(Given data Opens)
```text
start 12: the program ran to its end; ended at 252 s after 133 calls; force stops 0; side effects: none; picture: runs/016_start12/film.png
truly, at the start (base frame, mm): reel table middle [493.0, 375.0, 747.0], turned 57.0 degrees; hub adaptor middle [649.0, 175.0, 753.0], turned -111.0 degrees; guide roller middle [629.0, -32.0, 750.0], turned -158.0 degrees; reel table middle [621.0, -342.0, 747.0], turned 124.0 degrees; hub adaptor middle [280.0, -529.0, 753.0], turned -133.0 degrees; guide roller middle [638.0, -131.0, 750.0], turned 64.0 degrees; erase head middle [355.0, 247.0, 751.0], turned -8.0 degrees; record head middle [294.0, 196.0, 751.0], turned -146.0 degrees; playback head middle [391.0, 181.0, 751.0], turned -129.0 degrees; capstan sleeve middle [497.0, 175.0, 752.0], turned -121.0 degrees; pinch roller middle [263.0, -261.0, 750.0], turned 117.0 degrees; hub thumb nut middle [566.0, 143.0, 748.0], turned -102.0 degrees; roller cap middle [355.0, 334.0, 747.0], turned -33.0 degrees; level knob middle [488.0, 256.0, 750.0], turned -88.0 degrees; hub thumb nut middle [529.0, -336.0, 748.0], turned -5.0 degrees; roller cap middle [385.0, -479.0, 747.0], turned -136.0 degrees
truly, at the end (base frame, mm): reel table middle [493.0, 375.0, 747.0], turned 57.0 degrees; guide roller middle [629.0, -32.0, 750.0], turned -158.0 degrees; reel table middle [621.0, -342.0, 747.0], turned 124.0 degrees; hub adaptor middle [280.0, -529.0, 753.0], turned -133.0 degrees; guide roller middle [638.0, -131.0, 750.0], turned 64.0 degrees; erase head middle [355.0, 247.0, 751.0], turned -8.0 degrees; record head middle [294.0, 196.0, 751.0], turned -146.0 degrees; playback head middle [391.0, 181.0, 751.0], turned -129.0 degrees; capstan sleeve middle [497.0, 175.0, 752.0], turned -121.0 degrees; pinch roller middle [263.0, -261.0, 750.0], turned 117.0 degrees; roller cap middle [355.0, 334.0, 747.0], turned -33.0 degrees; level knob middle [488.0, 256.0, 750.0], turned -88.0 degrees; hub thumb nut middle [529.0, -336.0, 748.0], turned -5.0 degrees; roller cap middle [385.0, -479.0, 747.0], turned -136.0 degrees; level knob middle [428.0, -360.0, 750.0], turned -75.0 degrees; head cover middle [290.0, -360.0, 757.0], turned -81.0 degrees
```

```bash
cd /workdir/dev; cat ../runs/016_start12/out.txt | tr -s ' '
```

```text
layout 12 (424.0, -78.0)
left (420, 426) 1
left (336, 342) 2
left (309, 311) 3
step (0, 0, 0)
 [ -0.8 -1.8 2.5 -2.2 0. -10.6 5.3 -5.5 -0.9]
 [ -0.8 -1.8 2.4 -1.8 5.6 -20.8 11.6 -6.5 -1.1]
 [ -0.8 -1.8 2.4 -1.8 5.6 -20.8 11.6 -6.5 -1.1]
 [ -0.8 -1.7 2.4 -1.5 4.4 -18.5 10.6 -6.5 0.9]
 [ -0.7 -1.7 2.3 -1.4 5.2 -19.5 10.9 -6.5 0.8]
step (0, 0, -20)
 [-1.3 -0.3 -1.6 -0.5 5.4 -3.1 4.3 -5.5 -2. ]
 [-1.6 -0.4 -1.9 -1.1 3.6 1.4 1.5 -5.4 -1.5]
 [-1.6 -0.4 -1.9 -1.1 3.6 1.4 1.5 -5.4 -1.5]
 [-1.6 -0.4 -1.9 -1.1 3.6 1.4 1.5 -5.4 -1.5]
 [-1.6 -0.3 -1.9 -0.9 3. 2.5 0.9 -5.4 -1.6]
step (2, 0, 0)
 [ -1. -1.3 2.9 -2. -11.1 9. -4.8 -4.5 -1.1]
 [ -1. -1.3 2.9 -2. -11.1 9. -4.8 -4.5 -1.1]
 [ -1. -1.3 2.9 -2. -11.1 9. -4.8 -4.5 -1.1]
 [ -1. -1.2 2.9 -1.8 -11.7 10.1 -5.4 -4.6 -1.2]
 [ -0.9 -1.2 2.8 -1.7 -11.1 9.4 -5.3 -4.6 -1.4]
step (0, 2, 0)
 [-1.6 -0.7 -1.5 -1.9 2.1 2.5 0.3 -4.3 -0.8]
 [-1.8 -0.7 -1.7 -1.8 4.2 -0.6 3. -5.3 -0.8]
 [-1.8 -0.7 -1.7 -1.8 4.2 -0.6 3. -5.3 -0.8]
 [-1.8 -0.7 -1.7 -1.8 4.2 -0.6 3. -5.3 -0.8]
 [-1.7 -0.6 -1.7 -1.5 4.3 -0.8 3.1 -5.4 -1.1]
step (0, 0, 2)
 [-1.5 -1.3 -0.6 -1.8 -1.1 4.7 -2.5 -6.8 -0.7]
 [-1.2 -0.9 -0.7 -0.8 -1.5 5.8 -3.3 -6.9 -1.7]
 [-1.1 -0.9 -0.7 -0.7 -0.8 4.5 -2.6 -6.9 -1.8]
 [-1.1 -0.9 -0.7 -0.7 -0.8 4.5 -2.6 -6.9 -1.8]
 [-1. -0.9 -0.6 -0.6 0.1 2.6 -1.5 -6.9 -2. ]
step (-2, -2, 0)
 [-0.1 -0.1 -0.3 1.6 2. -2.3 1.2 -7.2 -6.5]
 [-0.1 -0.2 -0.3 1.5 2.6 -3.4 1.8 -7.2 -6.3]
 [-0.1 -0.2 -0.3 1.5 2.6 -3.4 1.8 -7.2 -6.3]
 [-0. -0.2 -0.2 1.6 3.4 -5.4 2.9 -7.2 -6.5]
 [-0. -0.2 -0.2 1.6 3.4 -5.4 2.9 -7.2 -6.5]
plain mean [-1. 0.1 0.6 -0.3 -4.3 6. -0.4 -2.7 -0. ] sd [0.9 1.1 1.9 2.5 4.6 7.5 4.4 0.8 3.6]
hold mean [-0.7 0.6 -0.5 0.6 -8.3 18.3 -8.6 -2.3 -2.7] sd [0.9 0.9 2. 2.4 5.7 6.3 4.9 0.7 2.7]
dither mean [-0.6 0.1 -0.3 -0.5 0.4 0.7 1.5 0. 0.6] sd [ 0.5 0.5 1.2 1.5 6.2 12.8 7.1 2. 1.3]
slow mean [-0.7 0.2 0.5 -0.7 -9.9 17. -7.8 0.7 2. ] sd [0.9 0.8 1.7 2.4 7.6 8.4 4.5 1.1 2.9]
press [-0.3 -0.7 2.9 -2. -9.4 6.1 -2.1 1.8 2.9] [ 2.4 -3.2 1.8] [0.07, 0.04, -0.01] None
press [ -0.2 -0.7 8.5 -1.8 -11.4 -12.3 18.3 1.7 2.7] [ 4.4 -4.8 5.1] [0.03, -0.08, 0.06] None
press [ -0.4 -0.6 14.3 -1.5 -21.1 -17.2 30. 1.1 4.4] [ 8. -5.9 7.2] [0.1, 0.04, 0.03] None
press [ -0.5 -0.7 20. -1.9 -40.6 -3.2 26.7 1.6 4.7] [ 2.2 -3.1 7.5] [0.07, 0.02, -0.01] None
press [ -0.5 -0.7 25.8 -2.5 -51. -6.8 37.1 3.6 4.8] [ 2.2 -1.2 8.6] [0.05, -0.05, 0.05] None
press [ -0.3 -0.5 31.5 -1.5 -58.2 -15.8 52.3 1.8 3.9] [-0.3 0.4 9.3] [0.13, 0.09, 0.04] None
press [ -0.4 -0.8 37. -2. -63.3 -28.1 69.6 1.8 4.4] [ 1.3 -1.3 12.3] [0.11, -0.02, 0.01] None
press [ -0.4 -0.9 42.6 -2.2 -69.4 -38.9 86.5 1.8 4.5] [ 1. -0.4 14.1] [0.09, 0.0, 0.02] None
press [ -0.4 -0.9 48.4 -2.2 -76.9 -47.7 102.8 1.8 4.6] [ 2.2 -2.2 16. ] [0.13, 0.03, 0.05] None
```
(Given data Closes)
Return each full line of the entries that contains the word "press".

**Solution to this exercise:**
press [-0.3 -0.7 2.9 -2. -9.4 6.1 -2.1 1.8 2.9] [ 2.4 -3.2 1.8] [0.07, 0.04, -0.01] None
press [ -0.2 -0.7 8.5 -1.8 -11.4 -12.3 18.3 1.7 2.7] [ 4.4 -4.8 5.1] [0.03, -0.08, 0.06] None
press [ -0.4 -0.6 14.3 -1.5 -21.1 -17.2 30. 1.1 4.4] [ 8. -5.9 7.2] [0.1, 0.04, 0.03] None
press [ -0.5 -0.7 20. -1.9 -40.6 -3.2 26.7 1.6 4.7] [ 2.2 -3.1 7.5] [0.07, 0.02, -0.01] None
press [ -0.5 -0.7 25.8 -2.5 -51. -6.8 37.1 3.6 4.8] [ 2.2 -1.2 8.6] [0.05, -0.05, 0.05] None
press [ -0.3 -0.5 31.5 -1.5 -58.2 -15.8 52.3 1.8 3.9] [-0.3 0.4 9.3] [0.13, 0.09, 0.04] None
press [ -0.4 -0.8 37. -2. -63.3 -28.1 69.6 1.8 4.4] [ 1.3 -1.3 12.3] [0.11, -0.02, 0.01] None
press [ -0.4 -0.9 42.6 -2.2 -69.4 -38.9 86.5 1.8 4.5] [ 1. -0.4 14.1] [0.09, 0.0, 0.02] None
press [ -0.4 -0.9 48.4 -2.2 -76.9 -47.7 102.8 1.8 4.6] [ 2.2 -2.2 16. ] [0.13, 0.03, 0.05] None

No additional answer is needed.